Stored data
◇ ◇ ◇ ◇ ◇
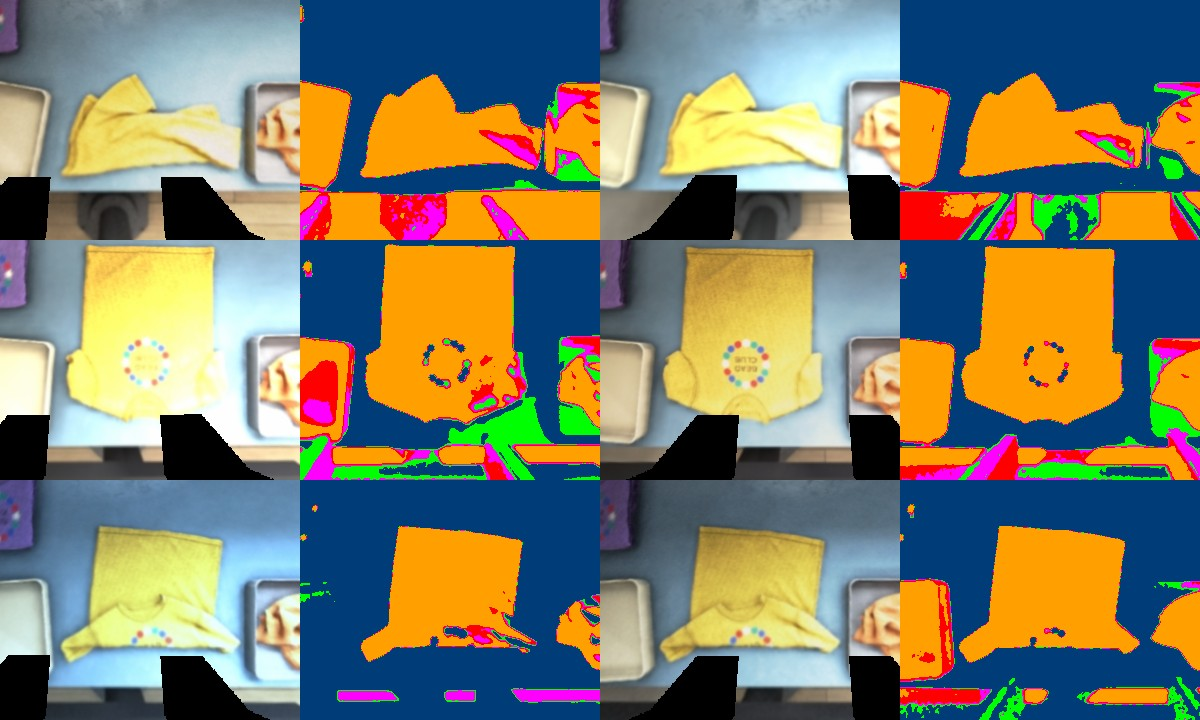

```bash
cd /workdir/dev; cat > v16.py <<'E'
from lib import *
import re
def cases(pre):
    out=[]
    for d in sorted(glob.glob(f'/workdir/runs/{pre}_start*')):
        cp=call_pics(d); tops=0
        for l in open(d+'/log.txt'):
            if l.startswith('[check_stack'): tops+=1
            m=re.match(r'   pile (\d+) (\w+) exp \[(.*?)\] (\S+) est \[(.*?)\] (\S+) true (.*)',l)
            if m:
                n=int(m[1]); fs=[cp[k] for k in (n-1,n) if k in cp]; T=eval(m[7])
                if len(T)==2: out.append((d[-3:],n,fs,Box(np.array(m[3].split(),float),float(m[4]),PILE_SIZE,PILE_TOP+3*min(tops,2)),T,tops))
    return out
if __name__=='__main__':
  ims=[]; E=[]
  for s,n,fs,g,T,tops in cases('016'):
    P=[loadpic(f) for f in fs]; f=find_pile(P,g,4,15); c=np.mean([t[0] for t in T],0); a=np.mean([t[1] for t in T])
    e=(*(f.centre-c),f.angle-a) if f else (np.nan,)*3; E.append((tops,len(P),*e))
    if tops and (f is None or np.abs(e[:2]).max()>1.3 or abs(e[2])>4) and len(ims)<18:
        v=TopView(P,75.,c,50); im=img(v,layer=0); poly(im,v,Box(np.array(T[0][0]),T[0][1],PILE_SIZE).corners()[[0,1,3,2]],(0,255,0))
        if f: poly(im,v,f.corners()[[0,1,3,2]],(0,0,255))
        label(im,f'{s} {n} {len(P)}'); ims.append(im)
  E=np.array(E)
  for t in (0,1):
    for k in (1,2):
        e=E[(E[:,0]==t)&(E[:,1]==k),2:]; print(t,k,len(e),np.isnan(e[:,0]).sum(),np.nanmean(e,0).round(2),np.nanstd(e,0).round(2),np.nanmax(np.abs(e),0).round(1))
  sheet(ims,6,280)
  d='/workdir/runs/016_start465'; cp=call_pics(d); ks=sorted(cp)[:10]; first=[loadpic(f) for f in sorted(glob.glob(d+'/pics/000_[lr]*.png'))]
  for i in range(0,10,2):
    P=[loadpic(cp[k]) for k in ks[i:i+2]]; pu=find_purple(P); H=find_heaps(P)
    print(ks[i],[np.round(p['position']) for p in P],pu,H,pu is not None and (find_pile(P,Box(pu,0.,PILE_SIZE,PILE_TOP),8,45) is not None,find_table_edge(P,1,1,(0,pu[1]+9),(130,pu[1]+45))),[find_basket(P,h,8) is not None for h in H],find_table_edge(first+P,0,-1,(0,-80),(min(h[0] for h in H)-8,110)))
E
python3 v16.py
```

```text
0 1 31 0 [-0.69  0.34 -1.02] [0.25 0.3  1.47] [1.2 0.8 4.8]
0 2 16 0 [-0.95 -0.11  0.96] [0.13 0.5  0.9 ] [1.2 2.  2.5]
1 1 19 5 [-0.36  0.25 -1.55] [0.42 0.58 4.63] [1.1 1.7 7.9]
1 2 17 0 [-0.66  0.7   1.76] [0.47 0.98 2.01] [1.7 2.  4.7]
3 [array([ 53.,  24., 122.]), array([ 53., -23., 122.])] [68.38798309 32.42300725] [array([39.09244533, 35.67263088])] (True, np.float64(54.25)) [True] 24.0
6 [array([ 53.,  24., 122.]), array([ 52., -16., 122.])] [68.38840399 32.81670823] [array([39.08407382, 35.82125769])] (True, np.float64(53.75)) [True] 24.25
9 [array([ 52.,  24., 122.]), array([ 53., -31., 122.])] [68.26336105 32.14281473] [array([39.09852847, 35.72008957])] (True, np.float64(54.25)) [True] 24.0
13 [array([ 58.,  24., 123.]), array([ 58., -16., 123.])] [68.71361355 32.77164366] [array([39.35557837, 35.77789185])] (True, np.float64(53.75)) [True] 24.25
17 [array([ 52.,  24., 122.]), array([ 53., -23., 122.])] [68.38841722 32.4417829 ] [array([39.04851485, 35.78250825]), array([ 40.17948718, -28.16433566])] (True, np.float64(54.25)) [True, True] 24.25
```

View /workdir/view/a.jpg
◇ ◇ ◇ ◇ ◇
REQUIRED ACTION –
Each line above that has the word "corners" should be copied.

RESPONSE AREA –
        v=TopView(P,75.,c,50); im=img(v,layer=0); poly(im,v,Box(np.array(T[0][0]),T[0][1],PILE_SIZE).corners()[[0,1,3,2]],(0,255,0))
        if f: poly(im,v,f.corners()[[0,1,3,2]],(0,0,255))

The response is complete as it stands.